New Mantara CEO Looks to Expand HFT Business

The marching orders for Mantara’s new chief executive officer are clear: Take what the firm believes is a strong product and put it in the hands of more customers.

Michael Chin this week assumed the reins as president and chief executive of Jersey City, N.J.-based Mantara. The vendor provides low-latency connectivity, market data feeds and risk-check technology for high-frequency trading firms. It also offers an execution management system.

The market for high-frequency technology continues to grow. Accordingly, Mantara expects to grow alongside it, said Chin, who spent nine years at the EMS developer TradingScreen.

"We’re well-positioned," Chin said. "My mandate now is to really grow the client base significantly."

The firm’s client base is growing, he said, doubling in the last 12 months. A year ago, Mantara had 10 clients and 120 users, Chin said. Today, it has 20 clients and 250 users. He would not estimate how many clients the privately held firm expects to have 12 months from now. Mantara’s client base is evenly distributed across black-box hedge funds, proprietary trading shops, agency brokers and large brokerage firms.

For its first three years, Mantara’s focus has been on building a strong product for high-frequency traders, Chin said. Now the main focus is sales and distribution, he added.

But the growth in HFT-related technology comes at a time of great regulatory scrutiny. The Securities and Exchange Commission is looking closely at HFT practices and trying to determine whether they pose risks to the marketplace after the May 6 "flash crash."

The high-frequency trading business falls into Mantara’s product sweet spot: market connectivity and risk checks. Chin said he isn’t worried about the SEC’s Jan. 13 rule proposal on sponsored access. In it, the SEC said it wants to effectively ban the practice of "naked access" by requiring broker-dealers who let customers trade directly in the markets under their names to vet each order on a pre-trade basis. The SEC wants the industry to check every order before it is sent out, to make sure none is erroneous or outsize.

In the wake of the SEC’s rule proposal on sponsored access, trading infrastructure vendors and exchanges have been racing to develop their risk-monitoring capabilities for potential clients–namely, broker-dealers and hedge funds involved in high-frequency trading.

Mantara is ready for any eventuality, Chin said. If pre-trade risk checks are required, its pre-trade risk management tool has more than 40 parameters that can be customized, he added.

Chin said his firm is prepared for whatever the SEC decides, whether brokers are required to have more risk checks in place or whether naked access is allowed with increased capital requirements. "It doesn’t make a difference to us," Chin said. "Either way, people are going to need flexibility and are still going to look for low-latency. And our technology is flexible to either outcome."
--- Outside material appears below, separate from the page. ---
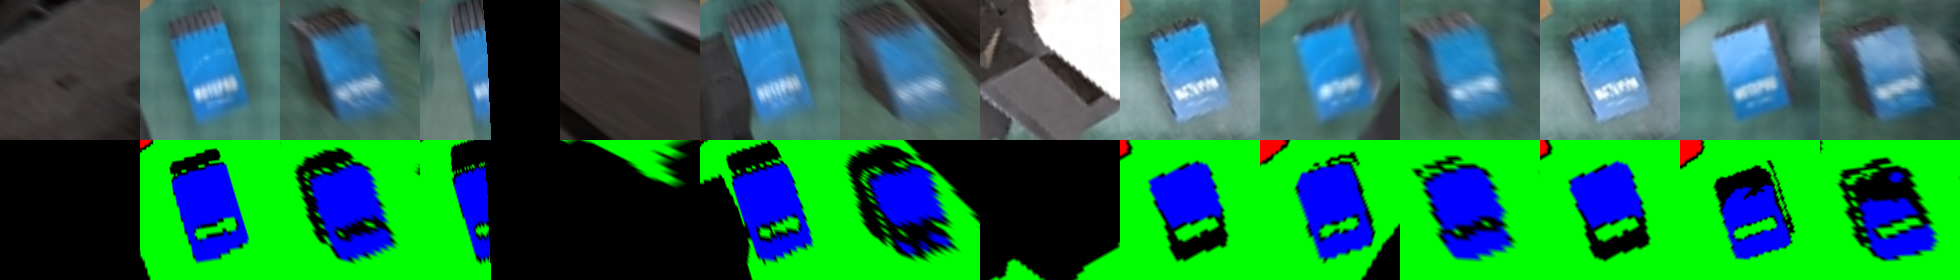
To add an additional risk check, there’s an impact on the latency. Based on the way Mantara built its platform, there is a delay of between one and two microseconds for each additional risk check, on average, Chin said. The firm has identified about 12 risk checks that are most likely to be required if the SEC’s rule is passed.

During Chin’s nine years at TradingScreen, he held several executive management positions. His predecessor at Mantara, David Gilbert, becomes executive chairman at the firm.

Chin saw the move as a challenge comparable to the one he undertook at TradingScreen during a period when EMS technology evolved and expanded across the industry. He expects a similar boom for the kind of back-end technology that high-frequency trading firms use.

His experience at TradingScreen is one of the reasons Mantara brought Chin aboard, according to Richard Schenkman, a member of the Mantara board of directors and a former executive at both Instinet and BRUT ECN. He liked Chin’s familiarity with building a business, as well as his trading background. Before TradingScreen, Chin held a number of management positions in global trading during his 13 years at JPMorgan.

"We see that [Chin] can take us to the next level in the market, with the client and in his network," Schenkman said. "And he’s experienced in building a business; it was a perfect fit for us."